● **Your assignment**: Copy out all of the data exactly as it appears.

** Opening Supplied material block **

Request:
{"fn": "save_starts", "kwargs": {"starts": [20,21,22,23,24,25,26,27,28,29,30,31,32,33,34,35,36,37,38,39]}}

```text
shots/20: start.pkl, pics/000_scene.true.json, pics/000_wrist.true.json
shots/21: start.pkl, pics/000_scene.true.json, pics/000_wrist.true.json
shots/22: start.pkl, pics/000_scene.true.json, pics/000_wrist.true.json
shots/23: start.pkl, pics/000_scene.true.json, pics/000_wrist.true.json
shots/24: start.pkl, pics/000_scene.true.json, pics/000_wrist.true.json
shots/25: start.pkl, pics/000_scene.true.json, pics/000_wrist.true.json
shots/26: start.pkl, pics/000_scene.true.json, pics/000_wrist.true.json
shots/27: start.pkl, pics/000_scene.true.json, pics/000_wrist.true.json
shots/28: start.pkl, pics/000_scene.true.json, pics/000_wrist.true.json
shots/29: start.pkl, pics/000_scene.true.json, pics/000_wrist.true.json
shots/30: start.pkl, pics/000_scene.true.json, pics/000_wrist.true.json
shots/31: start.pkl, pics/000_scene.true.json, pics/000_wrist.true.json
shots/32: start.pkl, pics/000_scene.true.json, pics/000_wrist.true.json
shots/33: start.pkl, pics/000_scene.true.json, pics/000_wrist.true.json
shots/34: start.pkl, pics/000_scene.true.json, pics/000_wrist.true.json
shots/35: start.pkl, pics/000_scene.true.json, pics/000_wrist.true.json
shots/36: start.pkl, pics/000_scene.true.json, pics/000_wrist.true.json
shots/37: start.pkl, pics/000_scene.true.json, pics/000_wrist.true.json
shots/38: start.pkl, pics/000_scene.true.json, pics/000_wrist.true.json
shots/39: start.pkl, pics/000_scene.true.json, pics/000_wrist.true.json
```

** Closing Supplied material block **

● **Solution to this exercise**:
Request:
{"fn": "save_starts", "kwargs": {"starts": [20,21,22,23,24,25,26,27,28,29,30,31,32,33,34,35,36,37,38,39]}}

```text
shots/20: start.pkl, pics/000_scene.true.json, pics/000_wrist.true.json
shots/21: start.pkl, pics/000_scene.true.json, pics/000_wrist.true.json
shots/22: start.pkl, pics/000_scene.true.json, pics/000_wrist.true.json
shots/23: start.pkl, pics/000_scene.true.json, pics/000_wrist.true.json
shots/24: start.pkl, pics/000_scene.true.json, pics/000_wrist.true.json
shots/25: start.pkl, pics/000_scene.true.json, pics/000_wrist.true.json
shots/26: start.pkl, pics/000_scene.true.json, pics/000_wrist.true.json
shots/27: start.pkl, pics/000_scene.true.json, pics/000_wrist.true.json
shots/28: start.pkl, pics/000_scene.true.json, pics/000_wrist.true.json
shots/29: start.pkl, pics/000_scene.true.json, pics/000_wrist.true.json
shots/30: start.pkl, pics/000_scene.true.json, pics/000_wrist.true.json
shots/31: start.pkl, pics/000_scene.true.json, pics/000_wrist.true.json
shots/32: start.pkl, pics/000_scene.true.json, pics/000_wrist.true.json
shots/33: start.pkl, pics/000_scene.true.json, pics/000_wrist.true.json
shots/34: start.pkl, pics/000_scene.true.json, pics/000_wrist.true.json
shots/35: start.pkl, pics/000_scene.true.json, pics/000_wrist.true.json
shots/36: start.pkl, pics/000_scene.true.json, pics/000_wrist.true.json
shots/37: start.pkl, pics/000_scene.true.json, pics/000_wrist.true.json
shots/38: start.pkl, pics/000_scene.true.json, pics/000_wrist.true.json
shots/39: start.pkl, pics/000_scene.true.json, pics/000_wrist.true.json
```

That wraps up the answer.